Telmo diz ainda que a proposta da PGR de que os honorários devam ir para os estados não poderia ser executada, pois é uma verba de caráter privada. “Ela não poderia ir para os cofres públicos, ela não faz parte da arrecadação dos estados, não é fruto de nenhum tributo”, diz, e ainda defende que não é uma verba remuneratória pois “é variável, e passa por rateio entre os procuradores estaduais”.
São, ao todo, 19 ações diretas de inconstitucionalidade e 2 arguições de descumprimentos de preceito fundamental, contra leis do Acre, Amapá, Amazonas, Bahia, Ceará, Distrito Federal, Goiás, Maranhão, Mato Grosso do Sul, Minas Gerais, Pará, Paraíba, Paraná, Pernambuco, Piauí, Rio de Janeiro, Rio Grande do Norte, São Paulo, Sergipe, Tocantins.
As ações foram distribuídas a relatores distintos, sendo a maior parte de relatoria da ministra Rosa Weber e em muitas delas já foram pedidas manifestações dos Estados.

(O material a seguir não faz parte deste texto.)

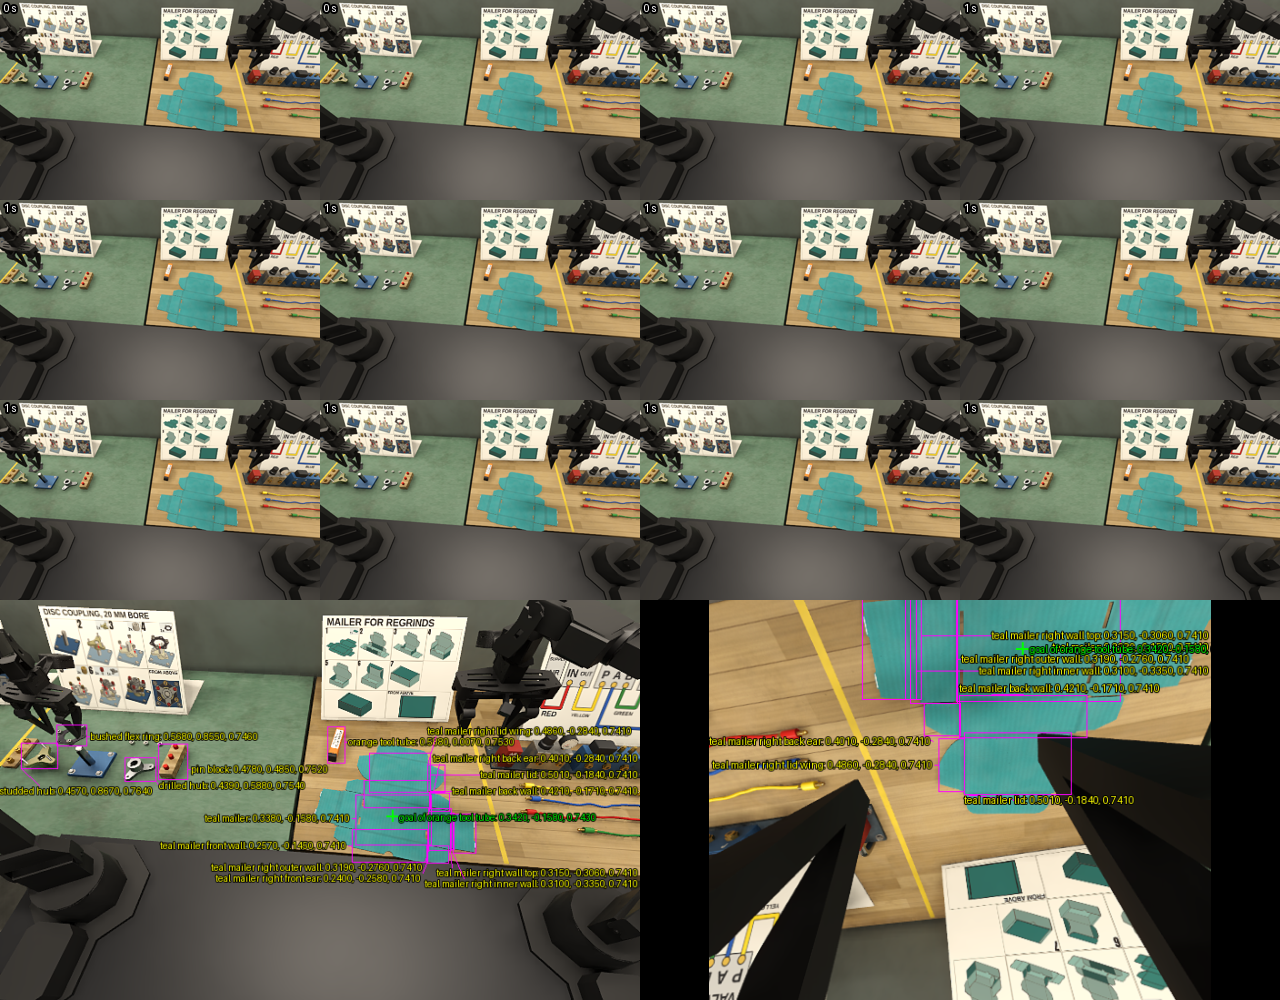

Para a Anape, há grandes esperanças de que o STF mantenha a percepção dos honorários de sucumbência em todo o país, pois diz que já é tema pacificado nos estados e na União. “São praticamente todos os estados, todo mundo errou? Todos os estados regularam uma matéria que não poderiam regular? É uma questão até de ordem federativa, os estados entenderam por fazer assim, e qualquer decisão que venha ser adotada, seria também uma violação à própria autonomia federativa”, argumenta.